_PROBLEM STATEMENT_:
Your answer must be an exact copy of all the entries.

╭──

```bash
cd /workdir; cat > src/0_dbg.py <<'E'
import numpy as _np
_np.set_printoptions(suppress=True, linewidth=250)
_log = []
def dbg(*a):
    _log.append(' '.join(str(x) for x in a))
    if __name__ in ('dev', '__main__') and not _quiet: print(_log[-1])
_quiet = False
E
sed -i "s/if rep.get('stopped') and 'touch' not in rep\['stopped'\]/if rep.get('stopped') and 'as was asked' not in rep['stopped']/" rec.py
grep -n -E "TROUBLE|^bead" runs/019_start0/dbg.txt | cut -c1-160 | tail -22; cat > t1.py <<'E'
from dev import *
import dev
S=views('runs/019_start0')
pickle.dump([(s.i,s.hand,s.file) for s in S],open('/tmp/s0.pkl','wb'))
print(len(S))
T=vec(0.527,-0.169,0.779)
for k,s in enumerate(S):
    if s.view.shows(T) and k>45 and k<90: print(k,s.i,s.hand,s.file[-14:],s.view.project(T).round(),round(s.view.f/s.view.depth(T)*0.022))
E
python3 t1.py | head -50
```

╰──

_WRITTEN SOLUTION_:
```bash
cd /workdir; cat > src/0_dbg.py <<'E'
import numpy as _np
_np.set_printoptions(suppress=True, linewidth=250)
_log = []
def dbg(*a):
    _log.append(' '.join(str(x) for x in a))
    if __name__ in ('dev', '__main__') and not _quiet: print(_log[-1])
_quiet = False
E
sed -i "s/if rep.get('stopped') and 'touch' not in rep\['stopped'\]/if rep.get('stopped') and 'as was asked' not in rep['stopped']/" rec.py
grep -n -E "TROUBLE|^bead" runs/019_start0/dbg.txt | cut -c1-160 | tail -22; cat > t1.py <<'E'
from dev import *
import dev
S=views('runs/019_start0')
pickle.dump([(s.i,s.hand,s.file) for s in S],open('/tmp/s0.pkl','wb'))
print(len(S))
T=vec(0.527,-0.169,0.779)
for k,s in enumerate(S):
    if s.view.shows(T) and k>45 and k<90: print(k,s.i,s.hand,s.file[-14:],s.view.project(T).round(),round(s.view.f/s.view.depth(T)*0.022))
E
python3 t1.py | head -50
```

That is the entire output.